Mr. Powell expressed alarm at "budgets that are running into the multi-trillions of dollars" and "a huge, huge national debt that, if we don't pay for in our lifetime, our kids and grandkids and great-grandchildren will have to pay for it."
"So, I think the president, as he moves forward with his initiatives, has to start really taking a very, very hard look at what the cost of all this is. And, how much additional bureaucracy [will] be needed to make all of this happen?" Mr. Powell said.
Mr. Powell said he has been in touch with Mr. Obama regularly, including recently.
"I don't insert myself. But, we stay in touch," he said.
Mr. King prompted Mr. Powell's comments by showing him video archive footage of Mr. Powell's comments at the 1996 Republican Convention in San Diego, where Mr. Powell talked about his opposition to big government.
"The federal government has become too large and too intrusive in our lives," Mr. Powell said then. "We can no longer afford solutions to our problems that result in more entitlements, higher taxes to pay for them, more bureaucracy to run them, and fewer results to show for it."

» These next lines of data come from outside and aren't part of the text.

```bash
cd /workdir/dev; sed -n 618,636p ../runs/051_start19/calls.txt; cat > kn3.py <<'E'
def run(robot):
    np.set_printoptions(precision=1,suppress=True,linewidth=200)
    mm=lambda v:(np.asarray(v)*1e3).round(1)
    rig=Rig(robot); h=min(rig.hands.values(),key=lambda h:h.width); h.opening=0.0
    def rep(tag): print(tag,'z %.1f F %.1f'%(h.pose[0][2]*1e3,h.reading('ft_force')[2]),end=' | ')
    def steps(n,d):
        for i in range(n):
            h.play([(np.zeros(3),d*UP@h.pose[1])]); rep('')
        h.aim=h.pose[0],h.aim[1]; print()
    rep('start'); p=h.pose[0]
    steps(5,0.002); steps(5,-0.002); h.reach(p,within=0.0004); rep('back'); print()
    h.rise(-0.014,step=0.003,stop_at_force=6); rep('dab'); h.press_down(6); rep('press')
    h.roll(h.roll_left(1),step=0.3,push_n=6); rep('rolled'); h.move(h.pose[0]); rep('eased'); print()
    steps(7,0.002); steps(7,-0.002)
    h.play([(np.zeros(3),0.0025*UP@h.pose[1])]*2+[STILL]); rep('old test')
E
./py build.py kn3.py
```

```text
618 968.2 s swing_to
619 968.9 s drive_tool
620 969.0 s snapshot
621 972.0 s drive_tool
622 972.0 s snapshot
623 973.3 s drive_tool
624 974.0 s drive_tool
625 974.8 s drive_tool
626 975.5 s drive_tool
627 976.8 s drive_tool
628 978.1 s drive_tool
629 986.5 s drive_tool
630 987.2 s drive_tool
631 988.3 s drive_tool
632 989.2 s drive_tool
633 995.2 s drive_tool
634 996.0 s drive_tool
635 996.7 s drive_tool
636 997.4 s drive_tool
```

Mr. Powell said that now that he still believes what he said then, but that he would put it in different terms now.
"I don't like slogans anymore like 'limited government.' That's not the right answer. The right answer is, give me a government that works," he said. "Keep it as small as possible. Keep the tax burden on the American people as small as possible, but at the same time, have government that is solving the problems of the people."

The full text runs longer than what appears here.